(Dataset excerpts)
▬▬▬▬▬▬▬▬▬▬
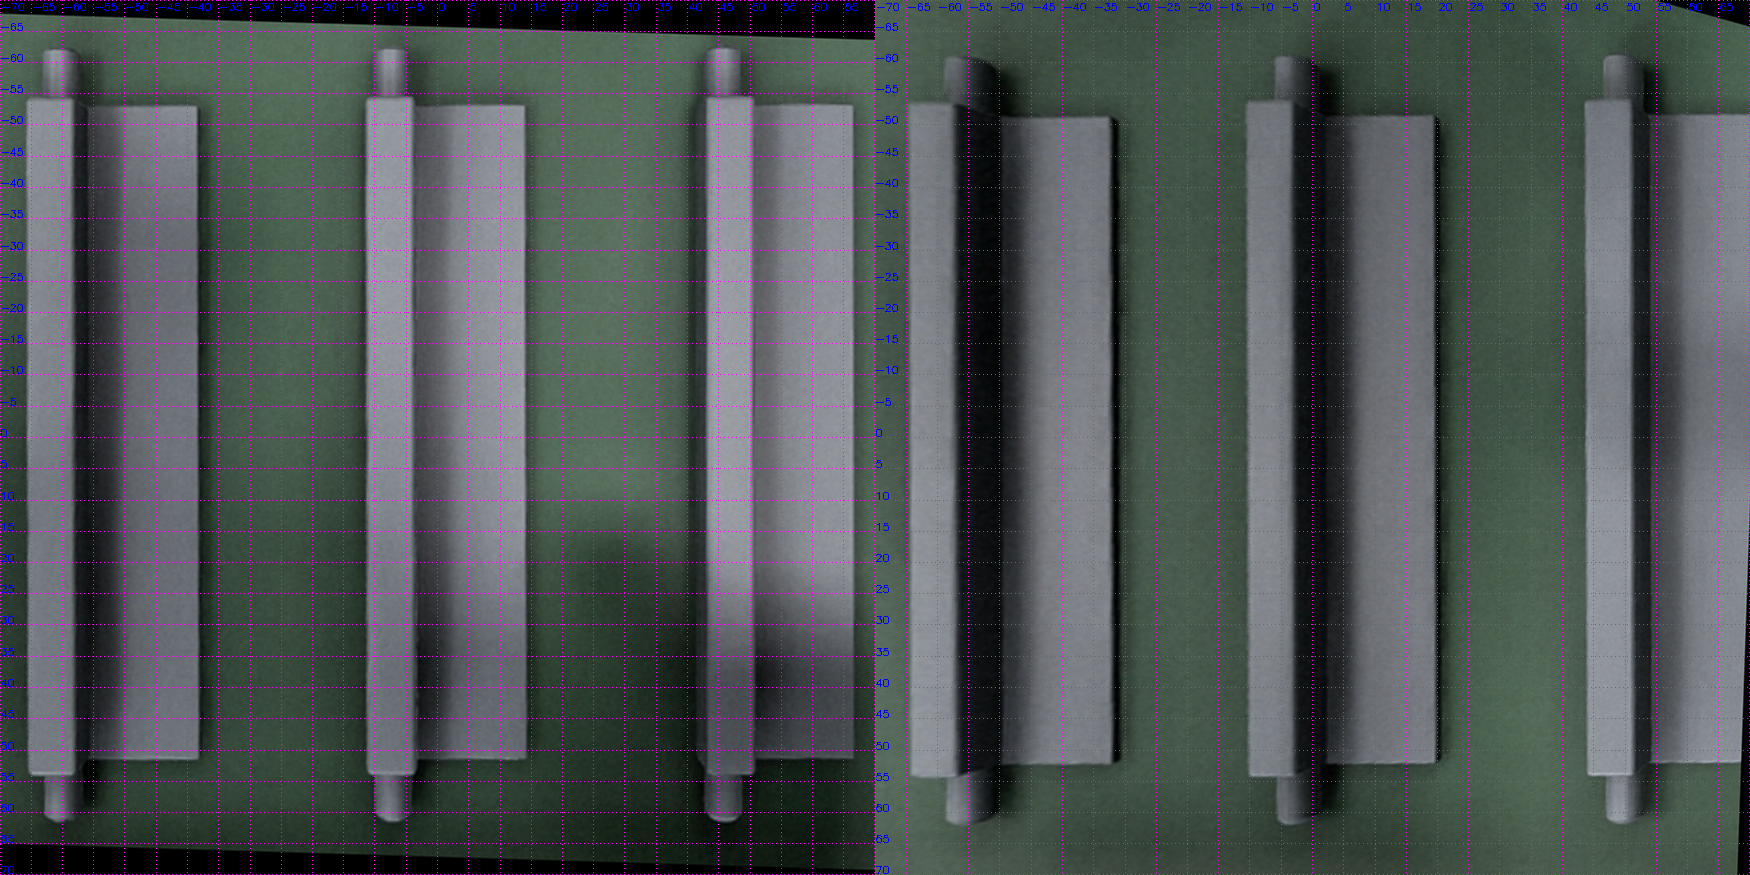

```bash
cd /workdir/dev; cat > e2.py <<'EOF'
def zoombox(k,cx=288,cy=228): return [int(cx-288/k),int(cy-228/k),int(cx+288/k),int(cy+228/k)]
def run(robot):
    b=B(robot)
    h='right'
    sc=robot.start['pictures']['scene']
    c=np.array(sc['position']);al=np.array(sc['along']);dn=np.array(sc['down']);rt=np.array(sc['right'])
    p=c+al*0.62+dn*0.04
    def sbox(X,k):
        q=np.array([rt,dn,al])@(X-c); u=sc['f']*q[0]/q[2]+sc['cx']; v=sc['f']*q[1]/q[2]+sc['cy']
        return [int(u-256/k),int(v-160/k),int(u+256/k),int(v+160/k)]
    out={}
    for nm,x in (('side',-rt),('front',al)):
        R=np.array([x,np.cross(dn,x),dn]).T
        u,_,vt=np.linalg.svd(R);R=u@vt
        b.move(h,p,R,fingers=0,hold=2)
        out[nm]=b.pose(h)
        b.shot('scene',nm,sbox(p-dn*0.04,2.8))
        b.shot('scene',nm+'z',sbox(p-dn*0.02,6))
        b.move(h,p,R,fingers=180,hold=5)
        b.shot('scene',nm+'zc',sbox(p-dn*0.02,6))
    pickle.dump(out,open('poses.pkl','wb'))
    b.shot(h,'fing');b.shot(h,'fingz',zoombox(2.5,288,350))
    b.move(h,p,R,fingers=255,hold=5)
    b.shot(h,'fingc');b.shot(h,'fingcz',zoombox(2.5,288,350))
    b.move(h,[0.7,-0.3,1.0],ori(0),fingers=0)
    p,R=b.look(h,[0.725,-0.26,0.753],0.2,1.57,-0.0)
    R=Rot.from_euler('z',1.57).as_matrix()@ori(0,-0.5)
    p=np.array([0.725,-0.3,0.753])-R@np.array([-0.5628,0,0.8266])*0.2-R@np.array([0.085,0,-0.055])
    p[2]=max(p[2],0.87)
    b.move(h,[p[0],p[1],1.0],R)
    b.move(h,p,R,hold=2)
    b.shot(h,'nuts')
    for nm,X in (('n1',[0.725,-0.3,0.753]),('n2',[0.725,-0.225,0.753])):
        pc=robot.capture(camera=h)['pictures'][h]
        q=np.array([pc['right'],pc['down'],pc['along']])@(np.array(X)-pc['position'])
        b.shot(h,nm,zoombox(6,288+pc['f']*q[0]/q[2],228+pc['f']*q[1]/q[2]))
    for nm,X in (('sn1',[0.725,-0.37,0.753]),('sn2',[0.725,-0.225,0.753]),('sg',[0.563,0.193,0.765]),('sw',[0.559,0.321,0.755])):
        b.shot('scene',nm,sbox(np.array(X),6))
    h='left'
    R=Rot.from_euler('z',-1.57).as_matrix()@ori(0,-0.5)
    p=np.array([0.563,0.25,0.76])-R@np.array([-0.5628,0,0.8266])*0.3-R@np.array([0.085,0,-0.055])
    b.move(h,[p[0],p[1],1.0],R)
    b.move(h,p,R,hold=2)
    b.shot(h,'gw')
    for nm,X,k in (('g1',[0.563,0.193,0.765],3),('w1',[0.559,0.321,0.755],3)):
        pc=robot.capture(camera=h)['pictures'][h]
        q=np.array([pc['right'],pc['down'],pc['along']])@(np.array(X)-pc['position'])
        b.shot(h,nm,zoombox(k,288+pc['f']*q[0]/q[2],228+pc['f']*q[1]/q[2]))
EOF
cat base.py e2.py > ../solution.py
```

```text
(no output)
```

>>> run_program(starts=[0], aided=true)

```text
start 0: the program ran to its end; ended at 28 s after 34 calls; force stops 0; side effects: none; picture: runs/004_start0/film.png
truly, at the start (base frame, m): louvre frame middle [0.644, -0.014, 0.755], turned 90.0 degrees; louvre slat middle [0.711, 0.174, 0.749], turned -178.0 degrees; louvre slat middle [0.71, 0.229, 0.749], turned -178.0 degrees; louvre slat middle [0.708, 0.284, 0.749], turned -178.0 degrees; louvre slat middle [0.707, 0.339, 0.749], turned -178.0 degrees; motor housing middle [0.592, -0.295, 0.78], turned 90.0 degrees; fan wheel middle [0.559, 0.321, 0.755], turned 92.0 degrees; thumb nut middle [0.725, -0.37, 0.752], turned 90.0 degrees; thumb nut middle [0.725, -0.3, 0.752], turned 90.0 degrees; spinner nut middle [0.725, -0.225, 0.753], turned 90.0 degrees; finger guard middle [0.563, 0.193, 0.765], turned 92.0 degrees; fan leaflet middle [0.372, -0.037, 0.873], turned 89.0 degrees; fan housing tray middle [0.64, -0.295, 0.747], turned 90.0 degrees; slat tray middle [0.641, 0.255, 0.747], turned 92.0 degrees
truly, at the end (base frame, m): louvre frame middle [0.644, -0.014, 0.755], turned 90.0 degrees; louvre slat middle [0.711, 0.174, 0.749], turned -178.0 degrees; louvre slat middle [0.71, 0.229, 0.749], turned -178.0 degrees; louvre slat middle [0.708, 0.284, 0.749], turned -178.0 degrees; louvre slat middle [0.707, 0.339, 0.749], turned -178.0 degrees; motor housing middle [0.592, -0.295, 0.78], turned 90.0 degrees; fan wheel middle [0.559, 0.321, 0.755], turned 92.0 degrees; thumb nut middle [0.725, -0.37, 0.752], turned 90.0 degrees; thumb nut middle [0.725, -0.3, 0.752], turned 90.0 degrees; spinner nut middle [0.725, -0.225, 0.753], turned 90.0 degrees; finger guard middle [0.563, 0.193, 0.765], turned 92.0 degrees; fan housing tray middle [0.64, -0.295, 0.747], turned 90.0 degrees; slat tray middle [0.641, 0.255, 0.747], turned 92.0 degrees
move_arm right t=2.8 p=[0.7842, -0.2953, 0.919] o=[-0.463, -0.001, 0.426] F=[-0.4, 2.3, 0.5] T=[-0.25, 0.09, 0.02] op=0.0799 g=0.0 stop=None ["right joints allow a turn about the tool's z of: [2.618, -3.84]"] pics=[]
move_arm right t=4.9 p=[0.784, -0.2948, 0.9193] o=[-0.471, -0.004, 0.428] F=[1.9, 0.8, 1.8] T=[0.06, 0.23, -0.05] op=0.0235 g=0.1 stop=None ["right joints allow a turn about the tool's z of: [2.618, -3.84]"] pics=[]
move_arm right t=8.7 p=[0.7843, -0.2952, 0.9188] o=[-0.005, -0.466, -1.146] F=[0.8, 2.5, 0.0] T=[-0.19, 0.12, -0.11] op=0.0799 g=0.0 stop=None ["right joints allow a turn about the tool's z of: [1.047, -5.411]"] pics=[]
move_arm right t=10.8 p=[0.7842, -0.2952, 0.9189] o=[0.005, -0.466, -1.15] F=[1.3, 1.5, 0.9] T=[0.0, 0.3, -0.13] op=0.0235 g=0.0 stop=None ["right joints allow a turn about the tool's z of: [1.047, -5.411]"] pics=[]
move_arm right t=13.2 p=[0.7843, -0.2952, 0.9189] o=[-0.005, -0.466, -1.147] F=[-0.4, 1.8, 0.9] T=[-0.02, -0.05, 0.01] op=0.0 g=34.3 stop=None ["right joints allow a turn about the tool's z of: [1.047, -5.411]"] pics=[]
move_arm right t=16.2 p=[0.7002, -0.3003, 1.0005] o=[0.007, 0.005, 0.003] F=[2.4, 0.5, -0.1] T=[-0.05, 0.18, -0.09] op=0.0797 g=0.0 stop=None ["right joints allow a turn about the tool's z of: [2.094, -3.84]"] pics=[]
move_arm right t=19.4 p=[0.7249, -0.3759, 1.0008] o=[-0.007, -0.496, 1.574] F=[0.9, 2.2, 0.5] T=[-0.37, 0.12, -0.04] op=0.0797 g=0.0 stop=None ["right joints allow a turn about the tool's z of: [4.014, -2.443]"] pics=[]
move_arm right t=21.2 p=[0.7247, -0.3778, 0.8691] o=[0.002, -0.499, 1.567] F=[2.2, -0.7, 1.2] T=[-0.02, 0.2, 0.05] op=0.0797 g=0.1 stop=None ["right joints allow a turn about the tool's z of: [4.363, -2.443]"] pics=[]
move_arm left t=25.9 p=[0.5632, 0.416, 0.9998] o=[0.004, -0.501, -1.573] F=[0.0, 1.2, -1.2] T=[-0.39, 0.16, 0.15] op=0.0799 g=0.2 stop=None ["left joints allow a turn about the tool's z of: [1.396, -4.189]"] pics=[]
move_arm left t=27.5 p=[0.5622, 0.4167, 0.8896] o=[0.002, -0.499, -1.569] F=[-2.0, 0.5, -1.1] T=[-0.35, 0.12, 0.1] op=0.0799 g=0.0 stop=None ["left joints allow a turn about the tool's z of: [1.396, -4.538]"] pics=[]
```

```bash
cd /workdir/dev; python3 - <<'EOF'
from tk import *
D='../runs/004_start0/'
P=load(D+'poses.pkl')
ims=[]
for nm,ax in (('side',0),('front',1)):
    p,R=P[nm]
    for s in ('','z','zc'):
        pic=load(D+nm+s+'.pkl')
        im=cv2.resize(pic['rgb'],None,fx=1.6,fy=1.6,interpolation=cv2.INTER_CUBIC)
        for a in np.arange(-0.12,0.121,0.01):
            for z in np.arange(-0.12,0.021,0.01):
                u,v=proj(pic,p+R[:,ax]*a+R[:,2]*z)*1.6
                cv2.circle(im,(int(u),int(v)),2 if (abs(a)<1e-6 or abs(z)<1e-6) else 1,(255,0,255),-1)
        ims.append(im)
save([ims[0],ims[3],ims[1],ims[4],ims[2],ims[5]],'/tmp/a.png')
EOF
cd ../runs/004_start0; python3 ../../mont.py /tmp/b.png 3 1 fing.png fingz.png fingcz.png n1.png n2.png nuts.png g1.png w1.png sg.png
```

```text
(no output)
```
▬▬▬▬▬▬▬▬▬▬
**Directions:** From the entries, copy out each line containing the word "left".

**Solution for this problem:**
    h='left'
move_arm left t=25.9 p=[0.5632, 0.416, 0.9998] o=[0.004, -0.501, -1.573] F=[0.0, 1.2, -1.2] T=[-0.39, 0.16, 0.15] op=0.0799 g=0.2 stop=None ["left joints allow a turn about the tool's z of: [1.396, -4.189]"] pics=[]
move_arm left t=27.5 p=[0.5622, 0.4167, 0.8896] o=[0.002, -0.499, -1.569] F=[-2.0, 0.5, -1.1] T=[-0.35, 0.12, 0.1] op=0.0799 g=0.0 stop=None ["left joints allow a turn about the tool's z of: [1.396, -4.538]"] pics=[]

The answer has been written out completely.